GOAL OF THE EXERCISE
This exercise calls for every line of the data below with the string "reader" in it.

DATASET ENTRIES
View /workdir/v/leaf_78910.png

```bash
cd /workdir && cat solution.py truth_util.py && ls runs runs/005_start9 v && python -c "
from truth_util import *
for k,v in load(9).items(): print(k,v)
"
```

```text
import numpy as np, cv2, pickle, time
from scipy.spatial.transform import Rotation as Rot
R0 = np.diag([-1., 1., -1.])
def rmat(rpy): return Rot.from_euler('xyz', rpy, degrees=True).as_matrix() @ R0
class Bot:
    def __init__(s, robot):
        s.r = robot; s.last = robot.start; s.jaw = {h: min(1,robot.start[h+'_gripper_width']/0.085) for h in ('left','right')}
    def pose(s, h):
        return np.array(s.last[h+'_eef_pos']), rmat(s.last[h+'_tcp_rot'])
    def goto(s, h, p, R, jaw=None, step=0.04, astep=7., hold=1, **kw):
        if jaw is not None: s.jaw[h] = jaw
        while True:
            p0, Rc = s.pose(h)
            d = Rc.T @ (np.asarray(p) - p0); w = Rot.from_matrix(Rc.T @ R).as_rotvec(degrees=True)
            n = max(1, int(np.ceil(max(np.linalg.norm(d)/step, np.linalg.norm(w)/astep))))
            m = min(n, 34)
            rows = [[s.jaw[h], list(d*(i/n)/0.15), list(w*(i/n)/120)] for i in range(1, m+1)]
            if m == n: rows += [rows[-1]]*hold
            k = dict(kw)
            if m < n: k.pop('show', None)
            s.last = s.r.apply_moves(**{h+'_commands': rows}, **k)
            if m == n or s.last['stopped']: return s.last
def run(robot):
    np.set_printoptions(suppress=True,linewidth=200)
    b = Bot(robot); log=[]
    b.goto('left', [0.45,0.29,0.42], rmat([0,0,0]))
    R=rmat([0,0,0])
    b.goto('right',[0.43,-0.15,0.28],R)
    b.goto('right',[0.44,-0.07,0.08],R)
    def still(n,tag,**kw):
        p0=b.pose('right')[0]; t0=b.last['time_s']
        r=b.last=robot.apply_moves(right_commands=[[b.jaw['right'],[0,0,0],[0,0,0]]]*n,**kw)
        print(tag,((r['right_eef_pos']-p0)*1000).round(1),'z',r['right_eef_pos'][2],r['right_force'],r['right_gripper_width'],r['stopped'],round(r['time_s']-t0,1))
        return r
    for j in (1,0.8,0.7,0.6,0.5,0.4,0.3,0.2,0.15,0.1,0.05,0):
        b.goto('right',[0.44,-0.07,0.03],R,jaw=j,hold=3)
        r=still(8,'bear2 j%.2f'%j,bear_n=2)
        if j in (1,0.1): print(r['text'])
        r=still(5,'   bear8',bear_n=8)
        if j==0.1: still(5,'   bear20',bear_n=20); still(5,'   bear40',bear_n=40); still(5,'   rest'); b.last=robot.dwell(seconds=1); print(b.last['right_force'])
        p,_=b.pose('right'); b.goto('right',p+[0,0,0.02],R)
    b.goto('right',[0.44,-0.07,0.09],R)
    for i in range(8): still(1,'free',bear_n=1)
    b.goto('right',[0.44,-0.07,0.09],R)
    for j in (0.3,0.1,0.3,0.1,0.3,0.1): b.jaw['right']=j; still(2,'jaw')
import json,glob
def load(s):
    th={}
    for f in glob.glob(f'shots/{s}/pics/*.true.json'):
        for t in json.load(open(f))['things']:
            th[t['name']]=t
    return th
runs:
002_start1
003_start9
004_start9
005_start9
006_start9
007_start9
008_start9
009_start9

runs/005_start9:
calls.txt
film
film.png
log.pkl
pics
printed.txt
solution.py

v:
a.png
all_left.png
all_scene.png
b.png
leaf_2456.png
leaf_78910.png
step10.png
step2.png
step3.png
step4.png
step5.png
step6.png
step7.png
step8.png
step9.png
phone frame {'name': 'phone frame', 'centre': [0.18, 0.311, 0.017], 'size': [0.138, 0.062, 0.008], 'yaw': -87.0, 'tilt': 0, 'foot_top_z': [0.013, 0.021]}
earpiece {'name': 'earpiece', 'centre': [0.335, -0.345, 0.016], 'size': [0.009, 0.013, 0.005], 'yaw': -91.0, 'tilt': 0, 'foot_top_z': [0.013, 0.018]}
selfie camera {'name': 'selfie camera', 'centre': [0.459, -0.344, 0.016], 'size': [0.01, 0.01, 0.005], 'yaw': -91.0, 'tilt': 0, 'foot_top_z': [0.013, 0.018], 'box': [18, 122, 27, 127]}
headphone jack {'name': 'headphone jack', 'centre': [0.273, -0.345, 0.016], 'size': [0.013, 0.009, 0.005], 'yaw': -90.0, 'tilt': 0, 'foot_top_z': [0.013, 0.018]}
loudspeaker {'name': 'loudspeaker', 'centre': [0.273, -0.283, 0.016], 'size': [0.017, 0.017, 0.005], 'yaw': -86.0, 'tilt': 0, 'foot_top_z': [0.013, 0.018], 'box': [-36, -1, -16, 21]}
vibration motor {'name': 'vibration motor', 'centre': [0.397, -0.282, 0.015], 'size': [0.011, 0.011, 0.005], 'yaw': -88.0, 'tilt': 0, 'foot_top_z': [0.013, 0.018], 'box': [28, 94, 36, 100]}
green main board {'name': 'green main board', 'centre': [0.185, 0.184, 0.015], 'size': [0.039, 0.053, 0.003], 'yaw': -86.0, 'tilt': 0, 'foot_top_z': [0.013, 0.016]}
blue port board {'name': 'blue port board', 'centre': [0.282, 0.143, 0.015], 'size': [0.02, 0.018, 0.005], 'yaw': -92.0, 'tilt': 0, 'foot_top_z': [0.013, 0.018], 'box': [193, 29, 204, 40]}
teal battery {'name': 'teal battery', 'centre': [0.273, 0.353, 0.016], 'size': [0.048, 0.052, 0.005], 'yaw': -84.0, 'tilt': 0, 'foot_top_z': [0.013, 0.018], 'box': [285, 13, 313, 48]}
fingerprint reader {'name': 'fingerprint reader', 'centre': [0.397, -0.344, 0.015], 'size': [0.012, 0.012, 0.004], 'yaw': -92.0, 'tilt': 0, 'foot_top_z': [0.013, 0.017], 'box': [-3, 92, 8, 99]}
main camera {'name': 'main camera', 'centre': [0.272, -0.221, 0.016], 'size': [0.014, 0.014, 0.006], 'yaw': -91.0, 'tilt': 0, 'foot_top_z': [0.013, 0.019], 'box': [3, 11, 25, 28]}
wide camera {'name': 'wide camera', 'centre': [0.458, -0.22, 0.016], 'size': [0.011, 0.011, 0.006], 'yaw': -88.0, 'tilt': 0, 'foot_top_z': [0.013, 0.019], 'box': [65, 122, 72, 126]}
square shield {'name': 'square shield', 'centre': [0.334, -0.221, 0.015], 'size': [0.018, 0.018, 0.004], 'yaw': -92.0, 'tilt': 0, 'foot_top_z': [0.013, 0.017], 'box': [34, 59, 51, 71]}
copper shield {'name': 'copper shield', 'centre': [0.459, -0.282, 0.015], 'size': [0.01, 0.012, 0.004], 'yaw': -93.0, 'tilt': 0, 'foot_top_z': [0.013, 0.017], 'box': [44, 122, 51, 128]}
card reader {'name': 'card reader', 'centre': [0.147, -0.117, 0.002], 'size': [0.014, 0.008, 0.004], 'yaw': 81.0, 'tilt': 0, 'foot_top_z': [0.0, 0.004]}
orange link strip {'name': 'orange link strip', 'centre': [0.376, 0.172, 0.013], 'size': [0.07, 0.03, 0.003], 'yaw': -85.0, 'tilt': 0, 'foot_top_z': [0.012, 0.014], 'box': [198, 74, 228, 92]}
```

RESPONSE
fingerprint reader {'name': 'fingerprint reader', 'centre': [0.397, -0.344, 0.015], 'size': [0.012, 0.012, 0.004], 'yaw': -92.0, 'tilt': 0, 'foot_top_z': [0.013, 0.017], 'box': [-3, 92, 8, 99]}
card reader {'name': 'card reader', 'centre': [0.147, -0.117, 0.002], 'size': [0.014, 0.008, 0.004], 'yaw': 81.0, 'tilt': 0, 'foot_top_z': [0.0, 0.004]}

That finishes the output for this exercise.